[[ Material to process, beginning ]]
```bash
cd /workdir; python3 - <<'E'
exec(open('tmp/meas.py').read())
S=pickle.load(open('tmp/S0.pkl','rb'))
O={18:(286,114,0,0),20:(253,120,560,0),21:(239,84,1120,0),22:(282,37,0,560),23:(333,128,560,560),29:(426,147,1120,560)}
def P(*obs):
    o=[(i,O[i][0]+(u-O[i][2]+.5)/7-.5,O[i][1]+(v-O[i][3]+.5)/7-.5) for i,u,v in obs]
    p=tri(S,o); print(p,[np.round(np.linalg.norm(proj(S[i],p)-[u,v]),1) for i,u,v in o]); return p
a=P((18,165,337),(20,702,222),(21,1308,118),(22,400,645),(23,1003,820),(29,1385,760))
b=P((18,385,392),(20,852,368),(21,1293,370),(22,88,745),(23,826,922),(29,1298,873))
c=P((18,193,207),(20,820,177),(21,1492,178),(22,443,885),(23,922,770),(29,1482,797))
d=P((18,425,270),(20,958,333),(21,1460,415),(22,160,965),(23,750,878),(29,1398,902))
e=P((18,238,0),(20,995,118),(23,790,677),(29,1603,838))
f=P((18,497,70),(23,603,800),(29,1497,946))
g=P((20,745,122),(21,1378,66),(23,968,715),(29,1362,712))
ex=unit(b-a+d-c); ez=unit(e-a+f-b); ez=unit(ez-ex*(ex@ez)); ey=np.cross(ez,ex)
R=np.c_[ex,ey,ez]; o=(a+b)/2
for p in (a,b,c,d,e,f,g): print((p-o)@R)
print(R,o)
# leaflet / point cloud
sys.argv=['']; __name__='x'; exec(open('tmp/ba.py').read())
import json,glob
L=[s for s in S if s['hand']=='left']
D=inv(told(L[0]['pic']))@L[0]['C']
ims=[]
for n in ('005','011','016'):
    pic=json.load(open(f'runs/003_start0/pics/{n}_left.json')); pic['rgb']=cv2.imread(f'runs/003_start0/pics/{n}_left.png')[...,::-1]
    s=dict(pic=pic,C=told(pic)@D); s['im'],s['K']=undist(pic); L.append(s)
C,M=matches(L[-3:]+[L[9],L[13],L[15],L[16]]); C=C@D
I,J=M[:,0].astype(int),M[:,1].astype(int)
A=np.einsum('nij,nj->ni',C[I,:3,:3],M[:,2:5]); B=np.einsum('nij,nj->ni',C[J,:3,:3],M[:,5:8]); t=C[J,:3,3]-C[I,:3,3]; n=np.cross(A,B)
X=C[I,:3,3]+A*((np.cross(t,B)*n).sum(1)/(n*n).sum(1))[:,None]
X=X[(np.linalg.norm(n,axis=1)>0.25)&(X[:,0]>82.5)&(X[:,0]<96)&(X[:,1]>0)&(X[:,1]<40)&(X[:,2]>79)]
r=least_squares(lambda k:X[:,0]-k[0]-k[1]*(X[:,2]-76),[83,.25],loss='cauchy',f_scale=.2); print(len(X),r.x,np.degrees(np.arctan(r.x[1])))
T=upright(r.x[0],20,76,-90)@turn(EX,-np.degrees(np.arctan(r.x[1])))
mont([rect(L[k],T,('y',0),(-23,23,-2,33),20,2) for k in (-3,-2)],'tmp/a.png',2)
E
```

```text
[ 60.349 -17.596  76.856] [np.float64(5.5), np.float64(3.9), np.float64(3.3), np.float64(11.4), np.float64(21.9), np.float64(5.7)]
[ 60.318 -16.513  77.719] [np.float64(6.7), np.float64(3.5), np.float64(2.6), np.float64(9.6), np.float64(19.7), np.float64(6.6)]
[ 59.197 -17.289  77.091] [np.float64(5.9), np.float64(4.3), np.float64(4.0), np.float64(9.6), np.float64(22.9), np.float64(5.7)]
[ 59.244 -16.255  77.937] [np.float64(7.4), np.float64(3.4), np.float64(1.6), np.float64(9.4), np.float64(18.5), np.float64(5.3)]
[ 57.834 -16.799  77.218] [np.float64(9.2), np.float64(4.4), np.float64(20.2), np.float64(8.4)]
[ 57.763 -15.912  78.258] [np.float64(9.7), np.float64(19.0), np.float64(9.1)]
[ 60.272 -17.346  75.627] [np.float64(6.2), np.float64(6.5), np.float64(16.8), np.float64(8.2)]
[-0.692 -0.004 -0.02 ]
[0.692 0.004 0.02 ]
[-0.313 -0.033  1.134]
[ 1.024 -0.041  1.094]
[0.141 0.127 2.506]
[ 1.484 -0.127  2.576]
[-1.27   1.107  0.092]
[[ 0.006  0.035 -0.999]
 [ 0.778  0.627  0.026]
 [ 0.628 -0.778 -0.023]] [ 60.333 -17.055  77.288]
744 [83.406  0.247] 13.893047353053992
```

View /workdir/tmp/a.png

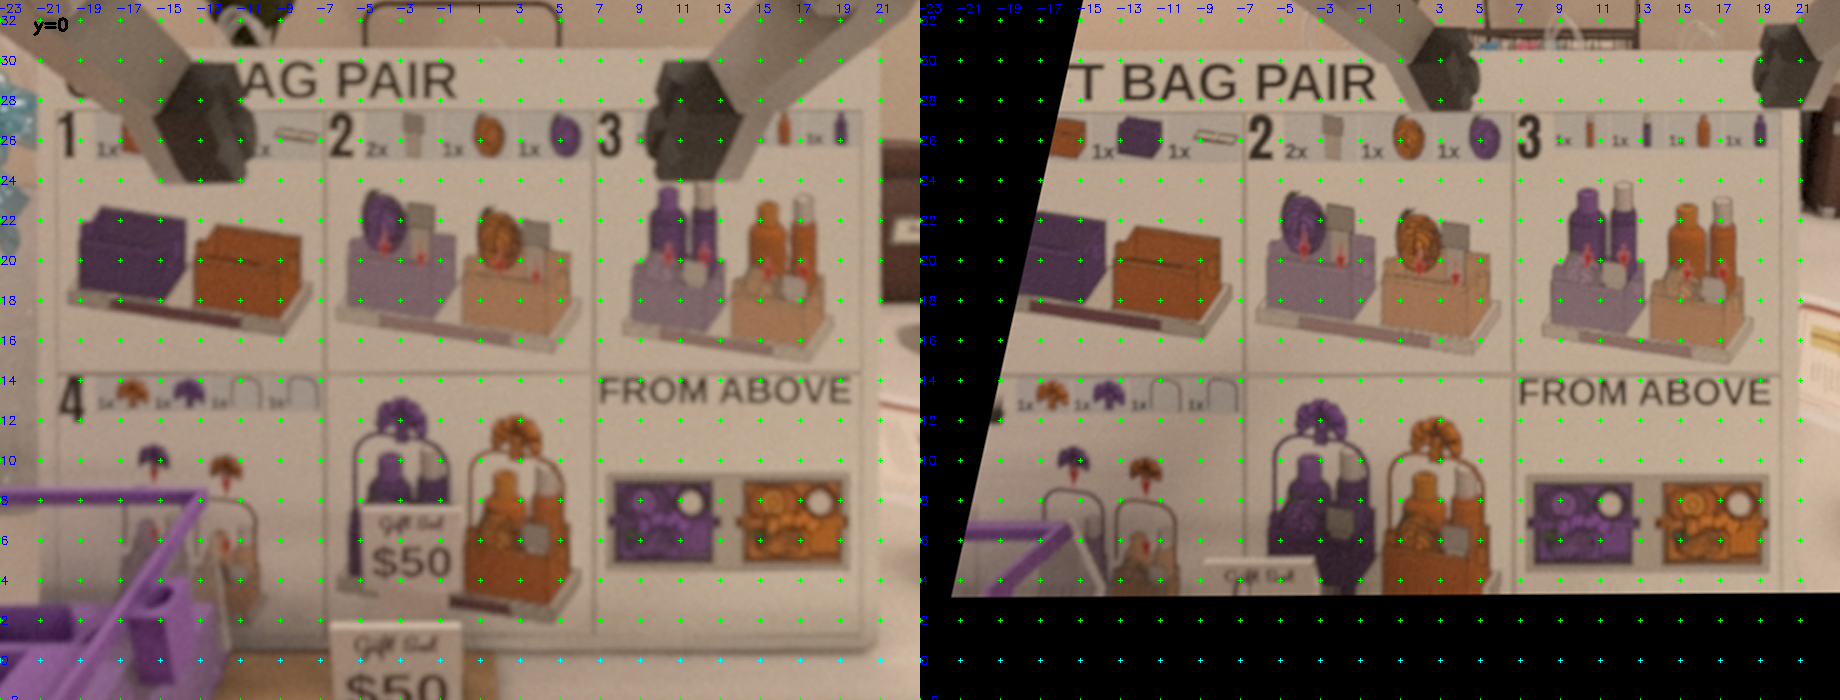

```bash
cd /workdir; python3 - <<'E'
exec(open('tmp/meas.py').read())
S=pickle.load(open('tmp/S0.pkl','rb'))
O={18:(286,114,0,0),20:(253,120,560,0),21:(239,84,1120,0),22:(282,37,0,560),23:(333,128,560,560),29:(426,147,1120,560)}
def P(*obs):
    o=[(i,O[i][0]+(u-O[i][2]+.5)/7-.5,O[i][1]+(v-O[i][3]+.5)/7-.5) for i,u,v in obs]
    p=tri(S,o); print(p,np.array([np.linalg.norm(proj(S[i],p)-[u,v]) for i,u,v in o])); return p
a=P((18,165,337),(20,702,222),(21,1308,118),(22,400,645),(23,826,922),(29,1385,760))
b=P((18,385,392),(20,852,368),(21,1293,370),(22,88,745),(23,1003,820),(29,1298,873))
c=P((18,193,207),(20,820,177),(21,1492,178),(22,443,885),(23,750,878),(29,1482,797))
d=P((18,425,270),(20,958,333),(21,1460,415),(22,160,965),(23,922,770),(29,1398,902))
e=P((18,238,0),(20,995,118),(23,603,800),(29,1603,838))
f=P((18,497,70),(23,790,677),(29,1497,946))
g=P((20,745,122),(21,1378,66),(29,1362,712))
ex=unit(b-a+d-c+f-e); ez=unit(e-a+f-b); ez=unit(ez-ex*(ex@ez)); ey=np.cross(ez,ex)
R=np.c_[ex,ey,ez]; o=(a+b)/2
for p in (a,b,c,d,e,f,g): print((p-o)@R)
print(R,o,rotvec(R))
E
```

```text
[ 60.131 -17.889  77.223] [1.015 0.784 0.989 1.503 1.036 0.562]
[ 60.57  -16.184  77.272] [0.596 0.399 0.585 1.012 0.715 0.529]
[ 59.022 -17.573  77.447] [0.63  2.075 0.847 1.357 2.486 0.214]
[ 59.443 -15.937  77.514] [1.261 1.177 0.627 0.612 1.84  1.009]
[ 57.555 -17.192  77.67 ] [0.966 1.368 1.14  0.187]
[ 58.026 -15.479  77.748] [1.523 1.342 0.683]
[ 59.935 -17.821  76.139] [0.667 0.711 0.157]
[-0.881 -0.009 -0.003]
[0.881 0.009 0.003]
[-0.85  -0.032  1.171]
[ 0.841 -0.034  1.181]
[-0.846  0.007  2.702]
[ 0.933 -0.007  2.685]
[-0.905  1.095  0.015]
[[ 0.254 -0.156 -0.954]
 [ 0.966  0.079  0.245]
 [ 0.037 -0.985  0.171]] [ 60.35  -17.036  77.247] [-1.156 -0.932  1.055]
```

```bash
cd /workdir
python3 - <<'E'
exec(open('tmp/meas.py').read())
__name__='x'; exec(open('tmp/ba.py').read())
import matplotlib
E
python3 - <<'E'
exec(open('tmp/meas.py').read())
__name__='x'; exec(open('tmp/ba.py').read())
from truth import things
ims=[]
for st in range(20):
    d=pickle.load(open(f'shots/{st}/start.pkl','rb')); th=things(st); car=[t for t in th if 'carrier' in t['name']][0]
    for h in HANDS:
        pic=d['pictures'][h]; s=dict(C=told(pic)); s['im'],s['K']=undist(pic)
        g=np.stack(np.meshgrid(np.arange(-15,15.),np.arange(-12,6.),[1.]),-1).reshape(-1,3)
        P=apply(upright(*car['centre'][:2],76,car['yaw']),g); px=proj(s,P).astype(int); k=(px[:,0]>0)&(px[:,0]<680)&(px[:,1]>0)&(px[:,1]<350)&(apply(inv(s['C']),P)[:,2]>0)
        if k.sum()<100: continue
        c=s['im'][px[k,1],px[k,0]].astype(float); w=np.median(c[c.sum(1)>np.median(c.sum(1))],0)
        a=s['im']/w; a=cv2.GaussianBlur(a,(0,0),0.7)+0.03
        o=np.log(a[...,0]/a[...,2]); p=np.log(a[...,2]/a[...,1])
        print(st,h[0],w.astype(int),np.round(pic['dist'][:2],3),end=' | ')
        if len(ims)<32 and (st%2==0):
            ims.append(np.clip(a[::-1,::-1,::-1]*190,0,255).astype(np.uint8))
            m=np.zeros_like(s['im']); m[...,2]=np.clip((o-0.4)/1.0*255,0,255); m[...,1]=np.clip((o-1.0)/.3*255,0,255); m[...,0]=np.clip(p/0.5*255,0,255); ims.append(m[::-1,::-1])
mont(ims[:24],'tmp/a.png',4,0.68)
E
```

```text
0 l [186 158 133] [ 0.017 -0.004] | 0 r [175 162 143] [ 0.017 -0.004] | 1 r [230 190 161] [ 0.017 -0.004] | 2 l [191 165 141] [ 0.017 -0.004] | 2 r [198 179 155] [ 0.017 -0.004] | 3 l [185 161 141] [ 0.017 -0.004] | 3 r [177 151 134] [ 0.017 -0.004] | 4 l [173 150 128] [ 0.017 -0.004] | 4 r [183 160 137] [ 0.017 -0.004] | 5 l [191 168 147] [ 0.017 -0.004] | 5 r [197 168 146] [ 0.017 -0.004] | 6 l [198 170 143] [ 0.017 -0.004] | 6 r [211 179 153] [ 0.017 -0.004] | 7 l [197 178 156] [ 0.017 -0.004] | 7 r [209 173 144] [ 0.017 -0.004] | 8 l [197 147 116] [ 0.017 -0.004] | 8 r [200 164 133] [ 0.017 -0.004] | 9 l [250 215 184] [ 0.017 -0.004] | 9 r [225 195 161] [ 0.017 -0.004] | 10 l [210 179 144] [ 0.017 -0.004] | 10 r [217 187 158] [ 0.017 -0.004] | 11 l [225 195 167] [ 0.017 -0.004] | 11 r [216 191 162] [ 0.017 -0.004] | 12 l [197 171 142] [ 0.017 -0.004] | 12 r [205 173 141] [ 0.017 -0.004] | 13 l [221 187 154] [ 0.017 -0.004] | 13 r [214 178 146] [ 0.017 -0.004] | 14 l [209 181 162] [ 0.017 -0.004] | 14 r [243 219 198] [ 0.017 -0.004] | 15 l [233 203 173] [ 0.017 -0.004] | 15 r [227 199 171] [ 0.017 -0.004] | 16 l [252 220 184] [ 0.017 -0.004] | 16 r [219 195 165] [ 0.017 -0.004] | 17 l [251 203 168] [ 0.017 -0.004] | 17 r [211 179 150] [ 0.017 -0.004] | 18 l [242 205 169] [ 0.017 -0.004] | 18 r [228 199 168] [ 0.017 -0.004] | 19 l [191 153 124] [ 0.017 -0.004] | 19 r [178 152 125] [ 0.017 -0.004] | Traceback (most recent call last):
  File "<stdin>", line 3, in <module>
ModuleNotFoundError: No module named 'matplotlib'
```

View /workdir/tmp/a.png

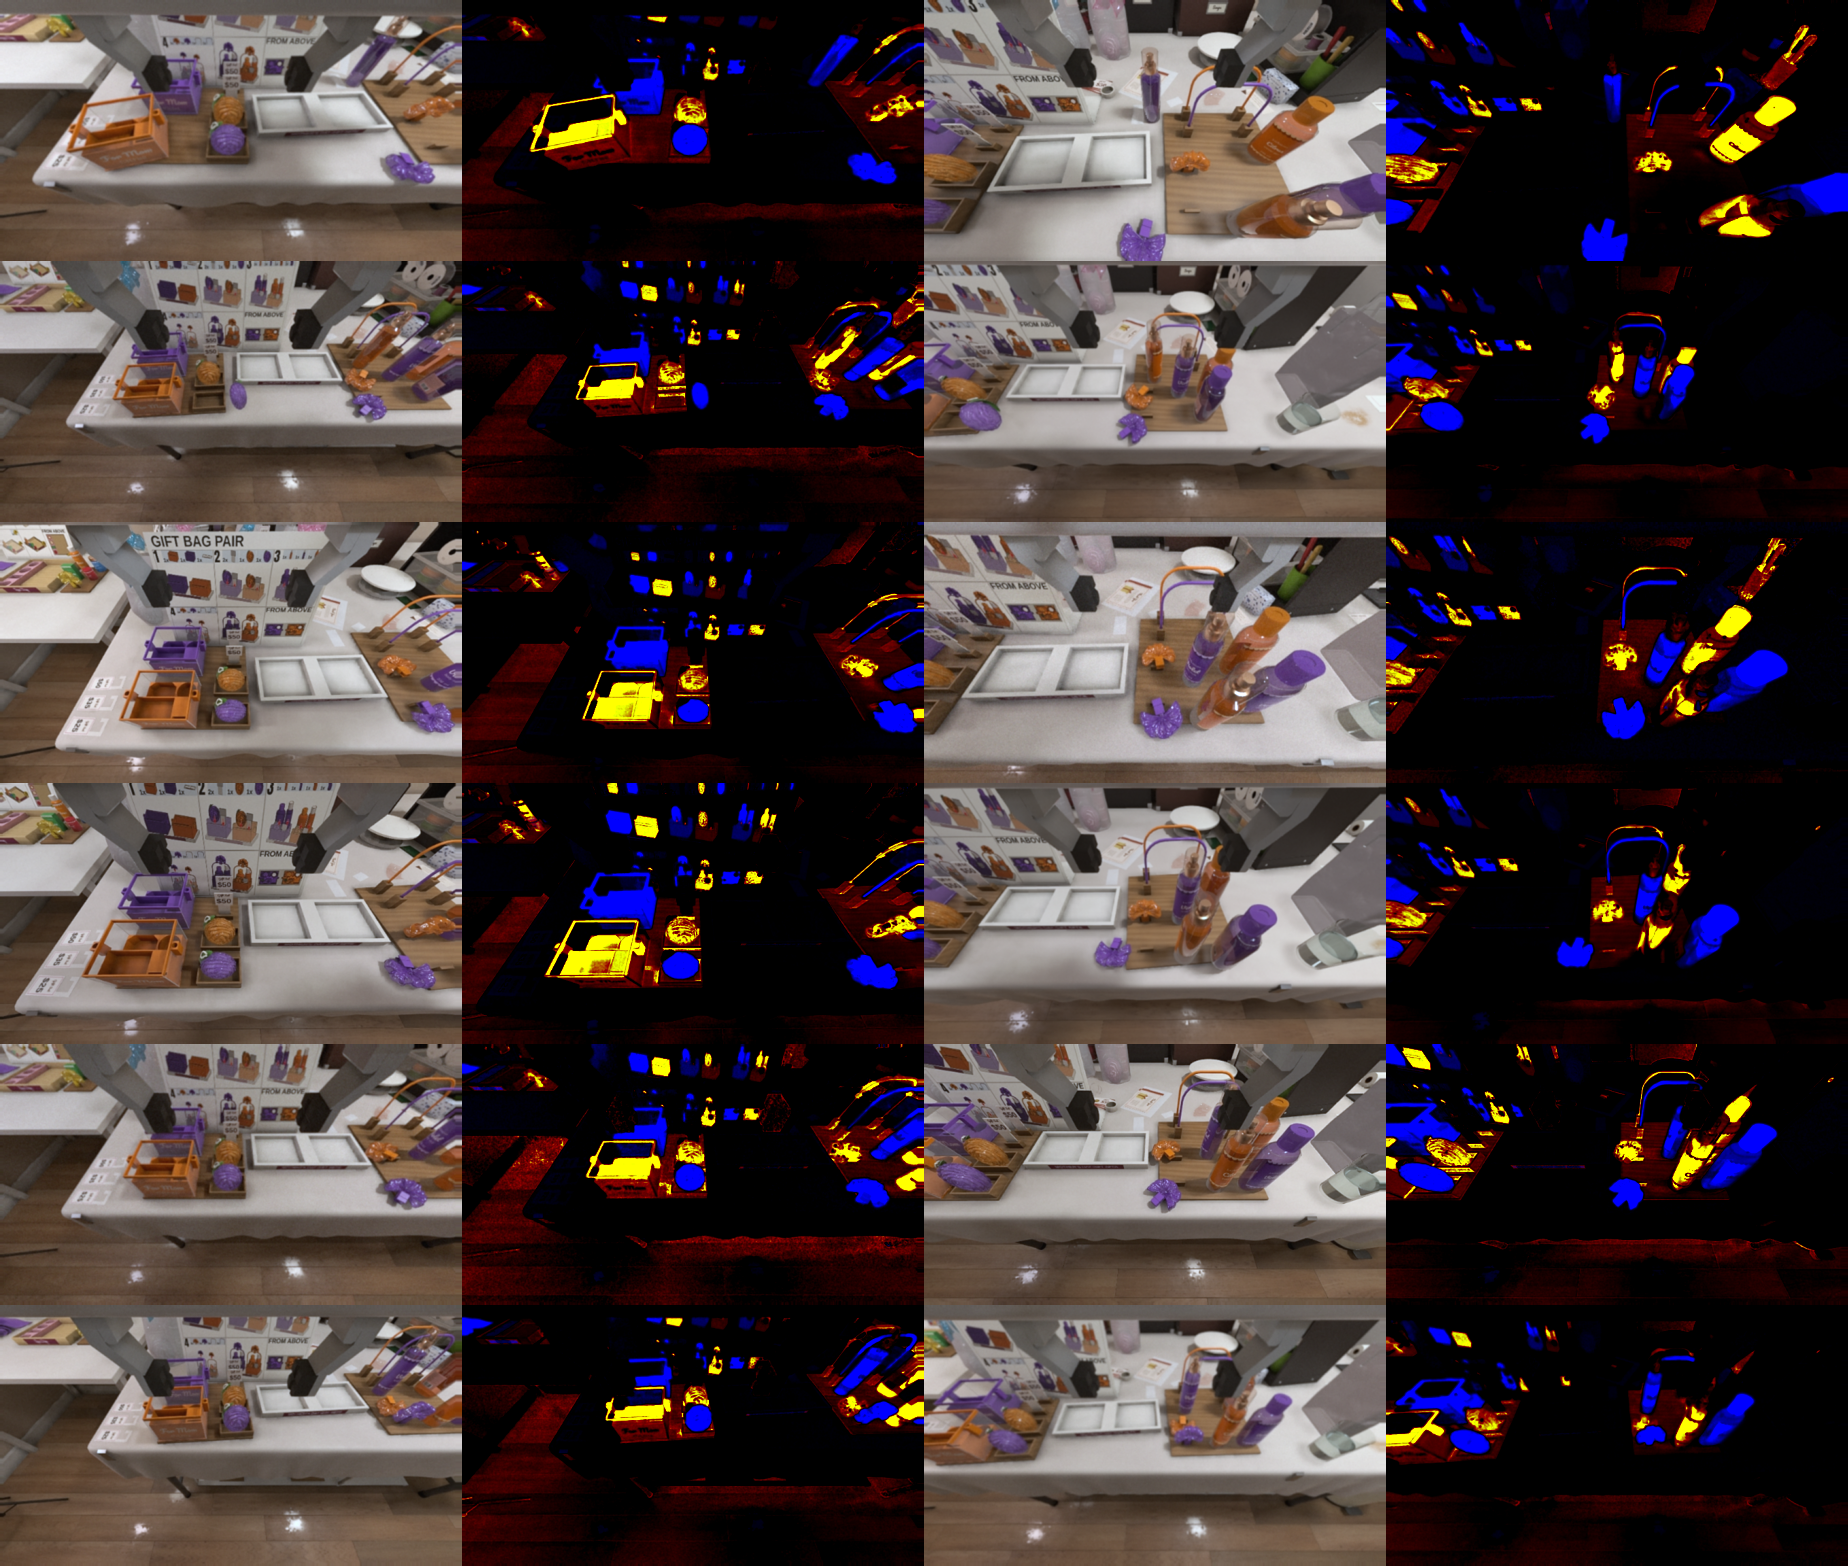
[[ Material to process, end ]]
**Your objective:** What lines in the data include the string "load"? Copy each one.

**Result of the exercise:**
S=pickle.load(open('tmp/S0.pkl','rb'))
    pic=json.load(open(f'runs/003_start0/pics/{n}_left.json')); pic['rgb']=cv2.imread(f'runs/003_start0/pics/{n}_left.png')[...,::-1]
S=pickle.load(open('tmp/S0.pkl','rb'))
    d=pickle.load(open(f'shots/{st}/start.pkl','rb')); th=things(st); car=[t for t in th if 'carrier' in t['name']][0]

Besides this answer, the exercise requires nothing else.